Until Janet Jackson’s breast appeared for .7 seconds (an FCC friend tells me that FCC staffers watched it dozens of times to count the number of frames containing an image of her breast), FCC penalties for broadcast indecency were rare and relatively small. Only three fines since 1999 were greater than $50,000. The fifth-highest fine since 1999, for instance, was $27,500 levied against a station hosting the performers of “Puppetry of the Penis” because, in the words of the FCC, “one of the performers exposed his penis while preparing to demonstrate `genital origami.'”
Indeed, in the Janet Jackson hearings Senators’ and Representatives’ main complaints were that the FCC found so few things actionably indecent; that the maximum monetary penalty under the statute was only $27,500 for each violation; and that the FCC had never revoked a license because of broadcast indecency.

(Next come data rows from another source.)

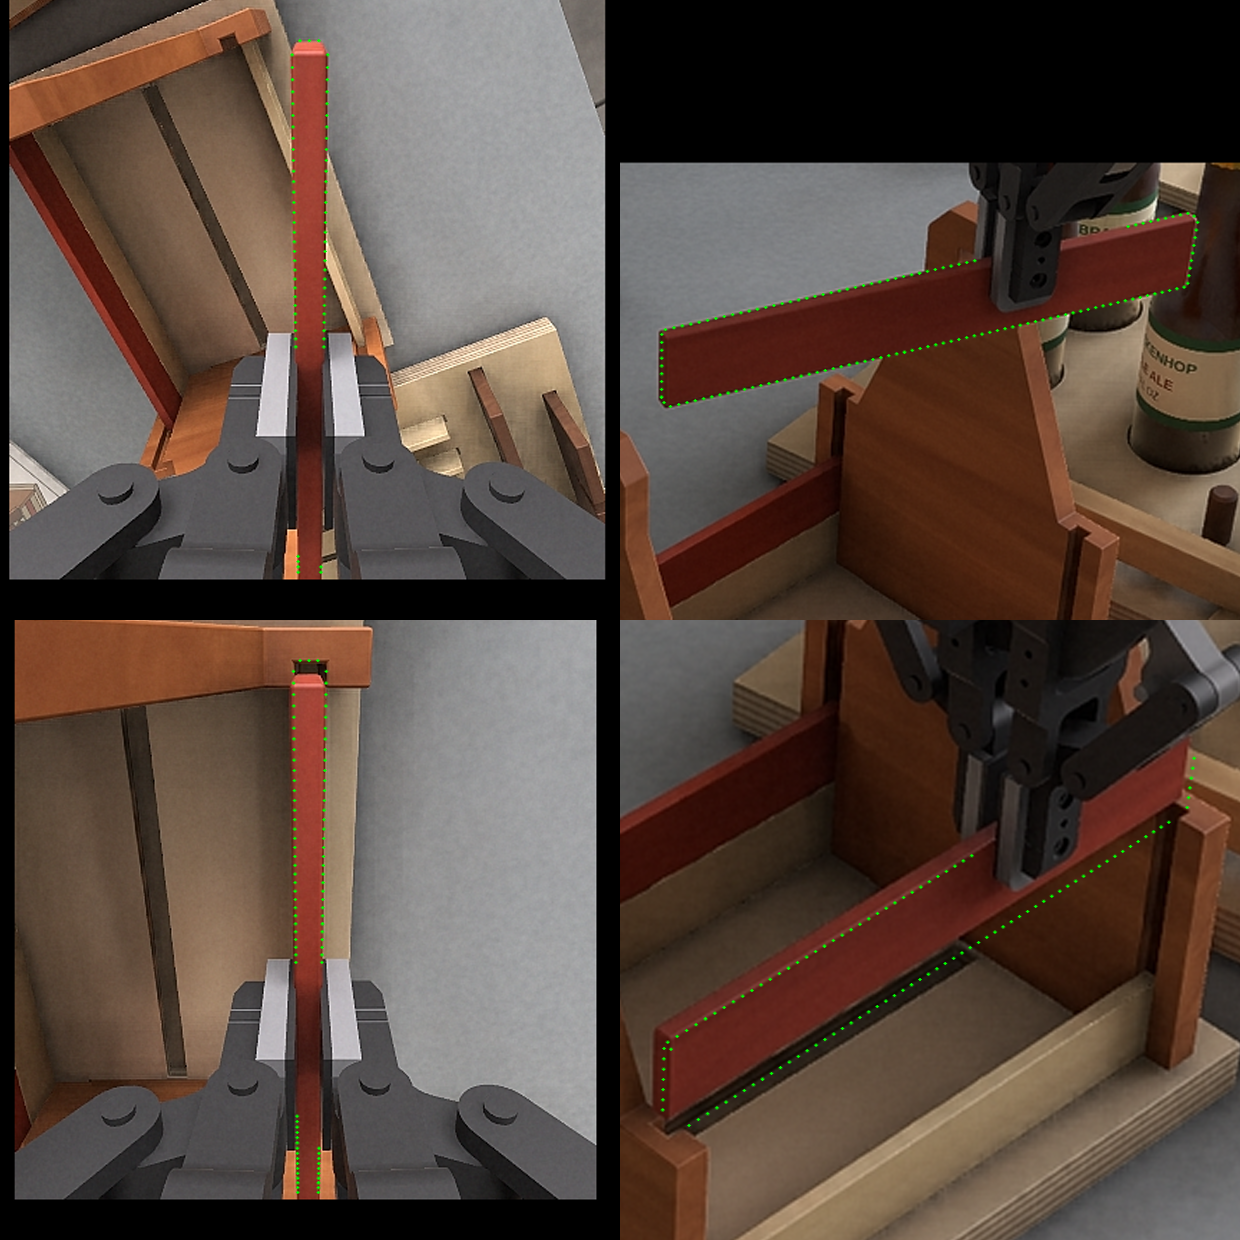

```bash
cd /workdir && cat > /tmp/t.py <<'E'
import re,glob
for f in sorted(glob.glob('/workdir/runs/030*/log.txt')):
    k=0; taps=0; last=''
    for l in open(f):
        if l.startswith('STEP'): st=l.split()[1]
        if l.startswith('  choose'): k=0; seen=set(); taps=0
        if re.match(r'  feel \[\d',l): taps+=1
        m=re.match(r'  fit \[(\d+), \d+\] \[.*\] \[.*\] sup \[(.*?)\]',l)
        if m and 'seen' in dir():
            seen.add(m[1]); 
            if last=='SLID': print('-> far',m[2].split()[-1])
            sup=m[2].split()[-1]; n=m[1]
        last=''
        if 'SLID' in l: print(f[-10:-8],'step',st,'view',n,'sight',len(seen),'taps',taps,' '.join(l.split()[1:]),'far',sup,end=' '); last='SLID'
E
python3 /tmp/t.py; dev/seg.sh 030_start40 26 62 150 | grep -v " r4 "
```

Now that is changing. The House has passed legislation that increases the maximum monetary penalty to $500,000 for each violation and that provides for revoking the license of broadcasters who are penalized three times. Other legislation would (to the delight of George Carlin) define the statutory term “profane” to include any form of eight objectionable words. The FCC, meanwhile, has reversed an earlier ruling and announced that Bono’s statement upon receiving a Golden Globe award that “this is really, really fucking brilliant” was subject to penalty because it was indecent and profane. This determination greatly expands the scope of “indecent” – the FCC had limited indecency to language that “describes or depicts sexual or excretory organs or activities,” which Bono’s usage did not do. And it gives an entirely new meaning to “profane,” which the FCC had limited to blasphemy (and did not use as the basis for penalties).
The bottom line for broadcasters is that they are much more likely to be penalized, and that the penalties will probably be more severe – and as a result a judicial challenge is more likely.
In recent years broadcasters have refrained from bringing judicial challenges to the regulation of broadcast indecency precisely because the fines were small, and rare, enough that broadcasters decided it was not worth the costs of antagonizing the FCC and Congress. Now, with heavy fines (and maybe even license revocation) on the line, broadcasters are more likely to do so. Indeed, that process began yesterday, when both NBC and a coalition of media groups filed petitions asking the FCC to reverse its decision. It looks like those groups are girding for a judicial challenge to the indecency regulations.
This is significant, because the Supreme Court probably would – and in my view should – find these indecency regulations unconstitutional. With respect to newspapers and magazines, telephones, and cable television, the Supreme Court has held that the government may not reduce the adult population to viewing only what is fit for children. As the Supreme Court noted in the 2000 Playboy case on cable indecency, a core principle of the First Amendment is that “The citizen is entitled to seek out or reject certain ideas or influences without Government influence or control.”
Broadcast has been the glaring exception in the Supreme Court’s jurisprudence, but its special status is no longer tenable. The Court ruled, 5-4, in the 1978 Pacifica case that broadcast indecency could be penalized because broadcasting is uniquely pervasive and uniquely accessible to children. The problem is that broadcasting no longer has that distinction Broadcast’s pervasiveness and accessibility are not significantly different from, for example, cable television. Indeed, for the 88 percent of television households who use cable or satellite, a broadcaster is just another cable station. It further bears noting that the V-Chip embedded in television sets allows parents to choose what sorts of material they want to block (if they so desire), giving them control over what their children see and further undermining the case for state regulation.
The bottom line is that the government’s new regulatory aggressiveness is likely to produce judicial review of such regulation – which review will likely invalidate the regulation on First Amendment grounds.
Might some FCC Commissioners and Members of Congress have supported this new regulation regime because they secretly wanted to bring about the demise of broadcast indecency regulation? I don’t know, but I believe that their actions – prompted by the fleeting image of Janet Jackson’s breast – will probably hasten that demise.